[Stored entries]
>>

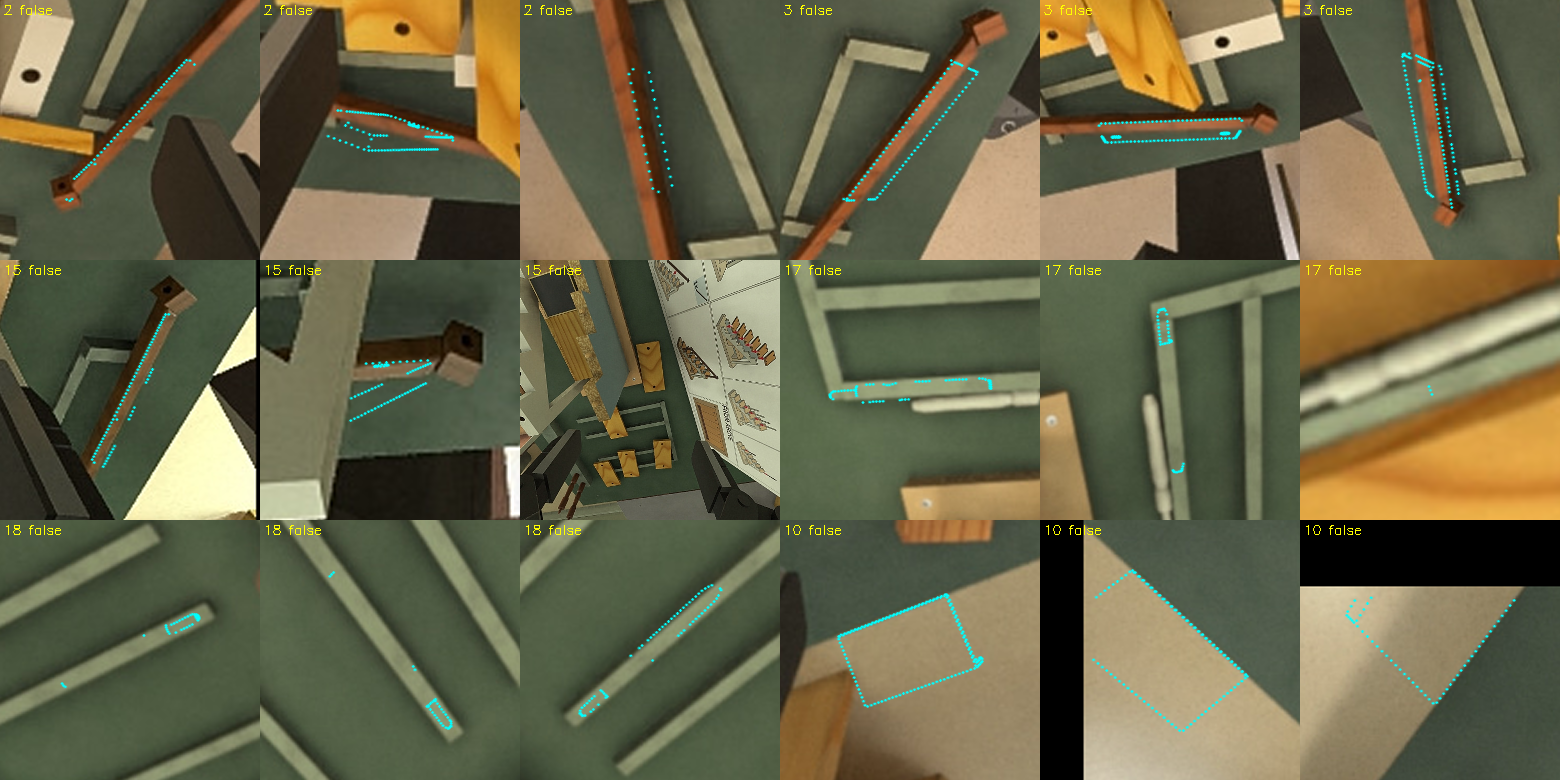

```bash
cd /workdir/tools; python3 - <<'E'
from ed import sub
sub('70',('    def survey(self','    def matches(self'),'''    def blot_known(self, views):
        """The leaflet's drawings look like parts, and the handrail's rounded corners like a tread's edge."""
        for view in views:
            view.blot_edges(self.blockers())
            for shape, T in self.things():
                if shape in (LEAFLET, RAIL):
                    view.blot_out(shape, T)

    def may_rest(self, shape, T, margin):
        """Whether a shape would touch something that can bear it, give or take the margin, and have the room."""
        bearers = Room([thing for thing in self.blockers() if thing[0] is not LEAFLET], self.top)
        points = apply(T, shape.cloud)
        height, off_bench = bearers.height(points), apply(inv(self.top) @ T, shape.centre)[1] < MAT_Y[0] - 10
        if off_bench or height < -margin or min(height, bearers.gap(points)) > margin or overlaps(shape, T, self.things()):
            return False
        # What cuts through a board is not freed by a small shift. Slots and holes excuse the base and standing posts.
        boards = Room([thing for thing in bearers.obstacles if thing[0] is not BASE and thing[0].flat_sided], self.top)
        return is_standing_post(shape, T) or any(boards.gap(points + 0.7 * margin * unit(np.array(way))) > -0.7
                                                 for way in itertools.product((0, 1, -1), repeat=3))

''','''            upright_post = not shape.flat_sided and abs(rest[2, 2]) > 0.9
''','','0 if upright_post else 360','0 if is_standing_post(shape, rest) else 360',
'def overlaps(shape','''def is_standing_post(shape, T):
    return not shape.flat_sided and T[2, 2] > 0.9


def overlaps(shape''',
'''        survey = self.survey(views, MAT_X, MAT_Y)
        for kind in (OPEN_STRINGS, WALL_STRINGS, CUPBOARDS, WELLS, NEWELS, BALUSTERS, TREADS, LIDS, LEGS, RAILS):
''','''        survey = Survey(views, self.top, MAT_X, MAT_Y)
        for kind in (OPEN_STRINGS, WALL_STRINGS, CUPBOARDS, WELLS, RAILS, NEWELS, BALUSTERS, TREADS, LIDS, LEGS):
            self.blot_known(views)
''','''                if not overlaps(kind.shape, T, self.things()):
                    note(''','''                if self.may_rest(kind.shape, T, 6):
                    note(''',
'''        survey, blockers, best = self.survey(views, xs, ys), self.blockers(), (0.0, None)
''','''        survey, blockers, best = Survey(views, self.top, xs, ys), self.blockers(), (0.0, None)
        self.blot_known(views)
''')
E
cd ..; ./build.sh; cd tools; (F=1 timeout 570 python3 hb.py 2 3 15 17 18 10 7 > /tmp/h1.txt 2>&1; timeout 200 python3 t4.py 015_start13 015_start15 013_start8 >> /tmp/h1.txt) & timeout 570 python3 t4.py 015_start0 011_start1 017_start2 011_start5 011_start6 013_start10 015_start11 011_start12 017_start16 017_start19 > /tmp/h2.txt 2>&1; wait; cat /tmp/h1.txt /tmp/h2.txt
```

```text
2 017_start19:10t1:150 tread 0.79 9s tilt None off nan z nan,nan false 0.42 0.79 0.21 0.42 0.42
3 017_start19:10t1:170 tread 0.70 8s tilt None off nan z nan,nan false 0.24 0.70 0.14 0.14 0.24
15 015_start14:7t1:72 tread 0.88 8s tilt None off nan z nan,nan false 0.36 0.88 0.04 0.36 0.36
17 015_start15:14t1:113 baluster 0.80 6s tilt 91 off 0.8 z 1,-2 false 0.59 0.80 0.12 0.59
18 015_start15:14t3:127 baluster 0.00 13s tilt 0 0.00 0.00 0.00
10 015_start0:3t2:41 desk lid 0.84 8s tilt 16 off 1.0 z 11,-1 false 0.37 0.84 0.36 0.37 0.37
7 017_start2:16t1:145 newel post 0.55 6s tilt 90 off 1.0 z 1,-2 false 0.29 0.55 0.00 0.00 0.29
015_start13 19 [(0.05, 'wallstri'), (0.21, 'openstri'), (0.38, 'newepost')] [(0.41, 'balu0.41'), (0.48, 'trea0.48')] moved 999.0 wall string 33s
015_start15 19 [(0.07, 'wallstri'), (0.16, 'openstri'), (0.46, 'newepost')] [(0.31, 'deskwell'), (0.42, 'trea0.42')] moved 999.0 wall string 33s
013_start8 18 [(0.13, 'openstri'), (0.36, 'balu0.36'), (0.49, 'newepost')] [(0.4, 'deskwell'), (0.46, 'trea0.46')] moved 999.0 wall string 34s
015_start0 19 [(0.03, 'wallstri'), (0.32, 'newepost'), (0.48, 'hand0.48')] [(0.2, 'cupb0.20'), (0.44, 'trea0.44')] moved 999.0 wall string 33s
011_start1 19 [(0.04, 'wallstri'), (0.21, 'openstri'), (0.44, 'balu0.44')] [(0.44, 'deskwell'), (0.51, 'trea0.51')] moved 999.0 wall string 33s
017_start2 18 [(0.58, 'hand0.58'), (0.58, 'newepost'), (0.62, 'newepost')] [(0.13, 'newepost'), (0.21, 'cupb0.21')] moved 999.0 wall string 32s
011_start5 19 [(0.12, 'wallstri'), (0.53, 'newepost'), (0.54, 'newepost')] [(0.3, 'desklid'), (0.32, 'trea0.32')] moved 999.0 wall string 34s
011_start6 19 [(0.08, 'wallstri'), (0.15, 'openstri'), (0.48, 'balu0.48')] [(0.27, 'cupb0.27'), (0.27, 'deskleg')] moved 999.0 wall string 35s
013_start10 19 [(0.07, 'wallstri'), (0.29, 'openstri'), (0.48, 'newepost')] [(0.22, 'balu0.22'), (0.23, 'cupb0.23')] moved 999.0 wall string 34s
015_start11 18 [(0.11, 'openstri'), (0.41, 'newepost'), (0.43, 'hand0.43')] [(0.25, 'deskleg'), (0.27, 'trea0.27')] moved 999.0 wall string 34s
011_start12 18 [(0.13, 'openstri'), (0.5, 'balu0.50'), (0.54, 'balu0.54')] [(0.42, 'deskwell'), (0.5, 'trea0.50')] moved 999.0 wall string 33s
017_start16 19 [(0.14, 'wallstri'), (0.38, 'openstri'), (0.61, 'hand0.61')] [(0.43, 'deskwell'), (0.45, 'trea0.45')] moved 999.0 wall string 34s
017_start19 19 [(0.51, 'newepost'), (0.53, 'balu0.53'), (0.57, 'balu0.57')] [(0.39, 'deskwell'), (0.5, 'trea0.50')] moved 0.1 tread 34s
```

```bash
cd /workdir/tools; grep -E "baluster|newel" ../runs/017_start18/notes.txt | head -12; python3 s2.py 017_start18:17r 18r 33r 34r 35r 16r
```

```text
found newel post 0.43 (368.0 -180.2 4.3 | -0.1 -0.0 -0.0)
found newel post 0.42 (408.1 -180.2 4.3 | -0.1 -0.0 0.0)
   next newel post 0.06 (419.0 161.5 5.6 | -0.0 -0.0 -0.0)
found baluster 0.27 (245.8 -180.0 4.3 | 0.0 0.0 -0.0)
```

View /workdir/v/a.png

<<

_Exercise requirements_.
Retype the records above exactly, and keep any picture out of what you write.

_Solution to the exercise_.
```bash
cd /workdir/tools; python3 - <<'E'
from ed import sub
sub('70',('    def survey(self','    def matches(self'),'''    def blot_known(self, views):
        """The leaflet's drawings look like parts, and the handrail's rounded corners like a tread's edge."""
        for view in views:
            view.blot_edges(self.blockers())
            for shape, T in self.things():
                if shape in (LEAFLET, RAIL):
                    view.blot_out(shape, T)

    def may_rest(self, shape, T, margin):
        """Whether a shape would touch something that can bear it, give or take the margin, and have the room."""
        bearers = Room([thing for thing in self.blockers() if thing[0] is not LEAFLET], self.top)
        points = apply(T, shape.cloud)
        height, off_bench = bearers.height(points), apply(inv(self.top) @ T, shape.centre)[1] < MAT_Y[0] - 10
        if off_bench or height < -margin or min(height, bearers.gap(points)) > margin or overlaps(shape, T, self.things()):
            return False
        # What cuts through a board is not freed by a small shift. Slots and holes excuse the base and standing posts.
        boards = Room([thing for thing in bearers.obstacles if thing[0] is not BASE and thing[0].flat_sided], self.top)
        return is_standing_post(shape, T) or any(boards.gap(points + 0.7 * margin * unit(np.array(way))) > -0.7
                                                 for way in itertools.product((0, 1, -1), repeat=3))

''','''            upright_post = not shape.flat_sided and abs(rest[2, 2]) > 0.9
''','','0 if upright_post else 360','0 if is_standing_post(shape, rest) else 360',
'def overlaps(shape','''def is_standing_post(shape, T):
    return not shape.flat_sided and T[2, 2] > 0.9


def overlaps(shape''',
'''        survey = self.survey(views, MAT_X, MAT_Y)
        for kind in (OPEN_STRINGS, WALL_STRINGS, CUPBOARDS, WELLS, NEWELS, BALUSTERS, TREADS, LIDS, LEGS, RAILS):
''','''        survey = Survey(views, self.top, MAT_X, MAT_Y)
        for kind in (OPEN_STRINGS, WALL_STRINGS, CUPBOARDS, WELLS, RAILS, NEWELS, BALUSTERS, TREADS, LIDS, LEGS):
            self.blot_known(views)
''','''                if not overlaps(kind.shape, T, self.things()):
                    note(''','''                if self.may_rest(kind.shape, T, 6):
                    note(''',
'''        survey, blockers, best = self.survey(views, xs, ys), self.blockers(), (0.0, None)
''','''        survey, blockers, best = Survey(views, self.top, xs, ys), self.blockers(), (0.0, None)
        self.blot_known(views)
''')
E
cd ..; ./build.sh; cd tools; (F=1 timeout 570 python3 hb.py 2 3 15 17 18 10 7 > /tmp/h1.txt 2>&1; timeout 200 python3 t4.py 015_start13 015_start15 013_start8 >> /tmp/h1.txt) & timeout 570 python3 t4.py 015_start0 011_start1 017_start2 011_start5 011_start6 013_start10 015_start11 011_start12 017_start16 017_start19 > /tmp/h2.txt 2>&1; wait; cat /tmp/h1.txt /tmp/h2.txt
```

```text
2 017_start19:10t1:150 tread 0.79 9s tilt None off nan z nan,nan false 0.42 0.79 0.21 0.42 0.42
3 017_start19:10t1:170 tread 0.70 8s tilt None off nan z nan,nan false 0.24 0.70 0.14 0.14 0.24
15 015_start14:7t1:72 tread 0.88 8s tilt None off nan z nan,nan false 0.36 0.88 0.04 0.36 0.36
17 015_start15:14t1:113 baluster 0.80 6s tilt 91 off 0.8 z 1,-2 false 0.59 0.80 0.12 0.59
18 015_start15:14t3:127 baluster 0.00 13s tilt 0 0.00 0.00 0.00
10 015_start0:3t2:41 desk lid 0.84 8s tilt 16 off 1.0 z 11,-1 false 0.37 0.84 0.36 0.37 0.37
7 017_start2:16t1:145 newel post 0.55 6s tilt 90 off 1.0 z 1,-2 false 0.29 0.55 0.00 0.00 0.29
015_start13 19 [(0.05, 'wallstri'), (0.21, 'openstri'), (0.38, 'newepost')] [(0.41, 'balu0.41'), (0.48, 'trea0.48')] moved 999.0 wall string 33s
015_start15 19 [(0.07, 'wallstri'), (0.16, 'openstri'), (0.46, 'newepost')] [(0.31, 'deskwell'), (0.42, 'trea0.42')] moved 999.0 wall string 33s
013_start8 18 [(0.13, 'openstri'), (0.36, 'balu0.36'), (0.49, 'newepost')] [(0.4, 'deskwell'), (0.46, 'trea0.46')] moved 999.0 wall string 34s
015_start0 19 [(0.03, 'wallstri'), (0.32, 'newepost'), (0.48, 'hand0.48')] [(0.2, 'cupb0.20'), (0.44, 'trea0.44')] moved 999.0 wall string 33s
011_start1 19 [(0.04, 'wallstri'), (0.21, 'openstri'), (0.44, 'balu0.44')] [(0.44, 'deskwell'), (0.51, 'trea0.51')] moved 999.0 wall string 33s
017_start2 18 [(0.58, 'hand0.58'), (0.58, 'newepost'), (0.62, 'newepost')] [(0.13, 'newepost'), (0.21, 'cupb0.21')] moved 999.0 wall string 32s
011_start5 19 [(0.12, 'wallstri'), (0.53, 'newepost'), (0.54, 'newepost')] [(0.3, 'desklid'), (0.32, 'trea0.32')] moved 999.0 wall string 34s
011_start6 19 [(0.08, 'wallstri'), (0.15, 'openstri'), (0.48, 'balu0.48')] [(0.27, 'cupb0.27'), (0.27, 'deskleg')] moved 999.0 wall string 35s
013_start10 19 [(0.07, 'wallstri'), (0.29, 'openstri'), (0.48, 'newepost')] [(0.22, 'balu0.22'), (0.23, 'cupb0.23')] moved 999.0 wall string 34s
015_start11 18 [(0.11, 'openstri'), (0.41, 'newepost'), (0.43, 'hand0.43')] [(0.25, 'deskleg'), (0.27, 'trea0.27')] moved 999.0 wall string 34s
011_start12 18 [(0.13, 'openstri'), (0.5, 'balu0.50'), (0.54, 'balu0.54')] [(0.42, 'deskwell'), (0.5, 'trea0.50')] moved 999.0 wall string 33s
017_start16 19 [(0.14, 'wallstri'), (0.38, 'openstri'), (0.61, 'hand0.61')] [(0.43, 'deskwell'), (0.45, 'trea0.45')] moved 999.0 wall string 34s
017_start19 19 [(0.51, 'newepost'), (0.53, 'balu0.53'), (0.57, 'balu0.57')] [(0.39, 'deskwell'), (0.5, 'trea0.50')] moved 0.1 tread 34s
```

```bash
cd /workdir/tools; grep -E "baluster|newel" ../runs/017_start18/notes.txt | head -12; python3 s2.py 017_start18:17r 18r 33r 34r 35r 16r
```

```text
found newel post 0.43 (368.0 -180.2 4.3 | -0.1 -0.0 -0.0)
found newel post 0.42 (408.1 -180.2 4.3 | -0.1 -0.0 0.0)
   next newel post 0.06 (419.0 161.5 5.6 | -0.0 -0.0 -0.0)
found baluster 0.27 (245.8 -180.0 4.3 | 0.0 0.0 -0.0)
```

View /workdir/v/a.png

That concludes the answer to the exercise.